Constructed genus-2 Jacobians with rational torsion points of order 70.

Produced a family of genus-2 curves with torsion points of order 48.

Provided examples with torsion points of orders 27, 28, and 39.

Abstract

We produce new explicit examples of genus-2 curves over the rational numbers whose Jacobian varieties have rational torsion points of large order. In particular, we produce a family of genus-2 curves over Q whose Jacobians have a rational point of order 48, parametrized by a rank-2 elliptic curve over Q, and we exhibit a single genus-2 curve over Q whose Jacobian has a rational point of order 70, the largest order known.
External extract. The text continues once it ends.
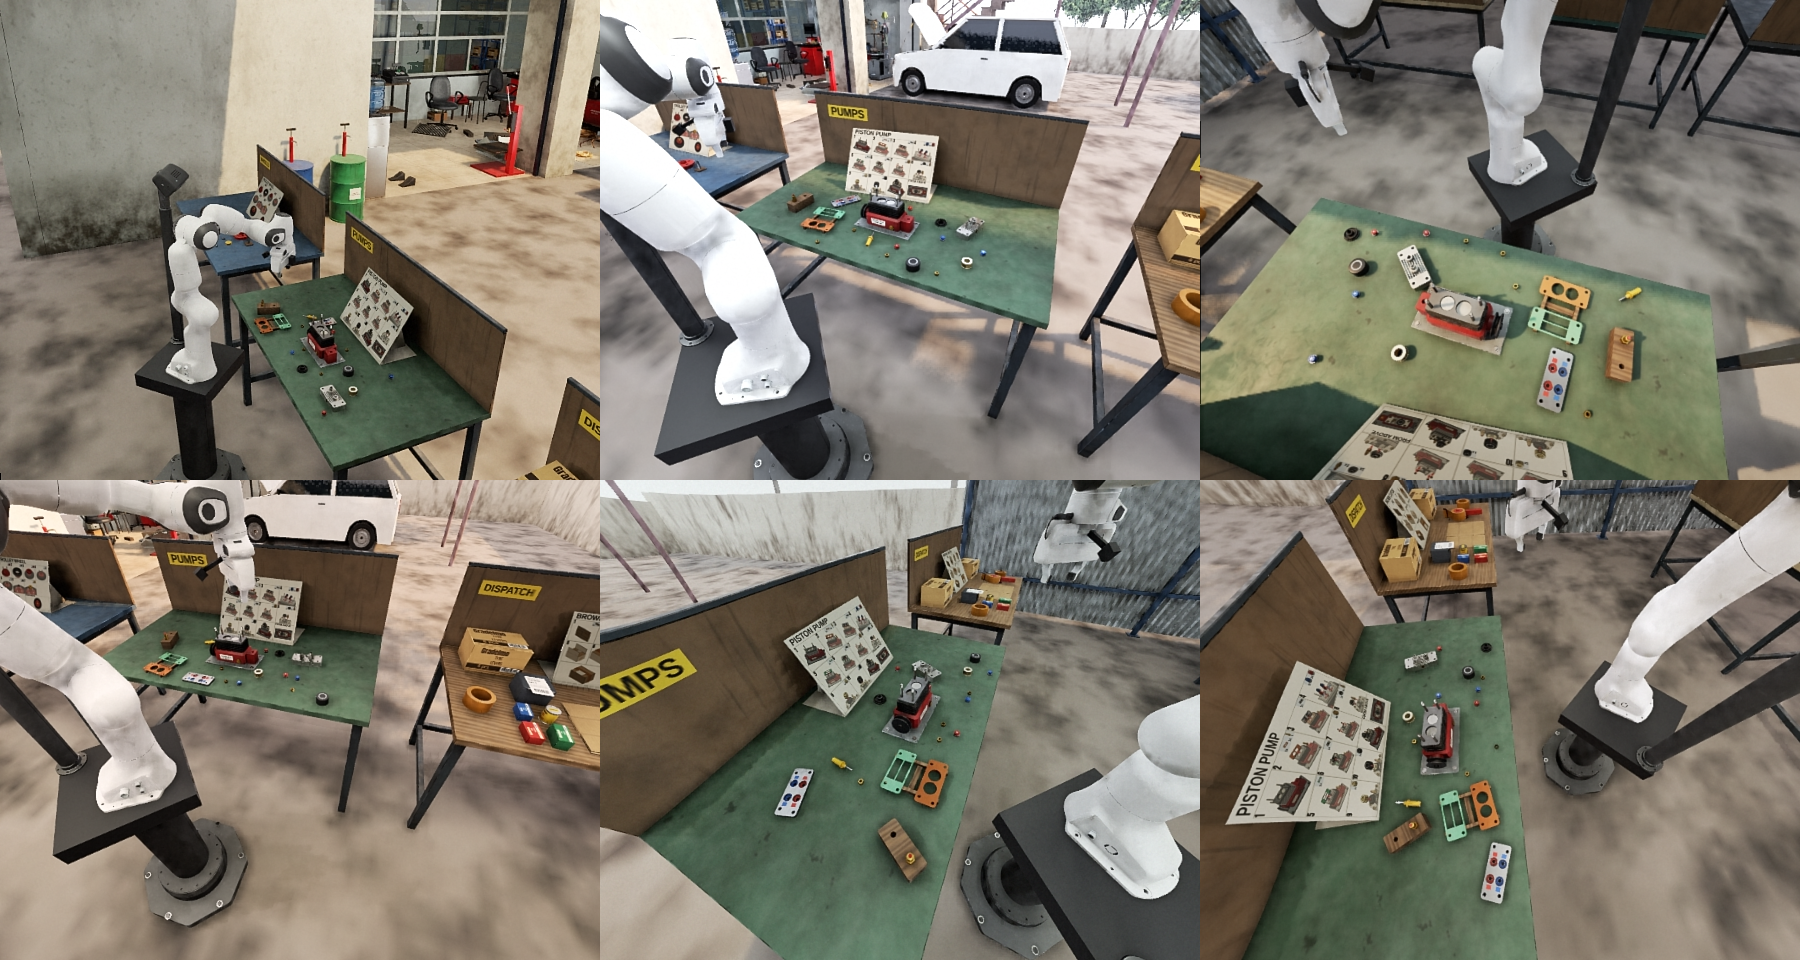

We also give new examples of genus-2 Jacobians with rational points of order 27, 28, and 39. Most of our examples are produced by `gluing' two elliptic curves together along their n-torsion subgroups, where n is either 2 or 3. The 2-gluing examples arise from techniques developed by the author in joint work with Lepr\'evost and Poonen 15 years ago. The 3-gluing examples are made possible by an algorithm for explicit 3-gluing over non-algebraically closed fields recently developed by the author in joint work with Br\"oker, Lauter, and Stevenhagen.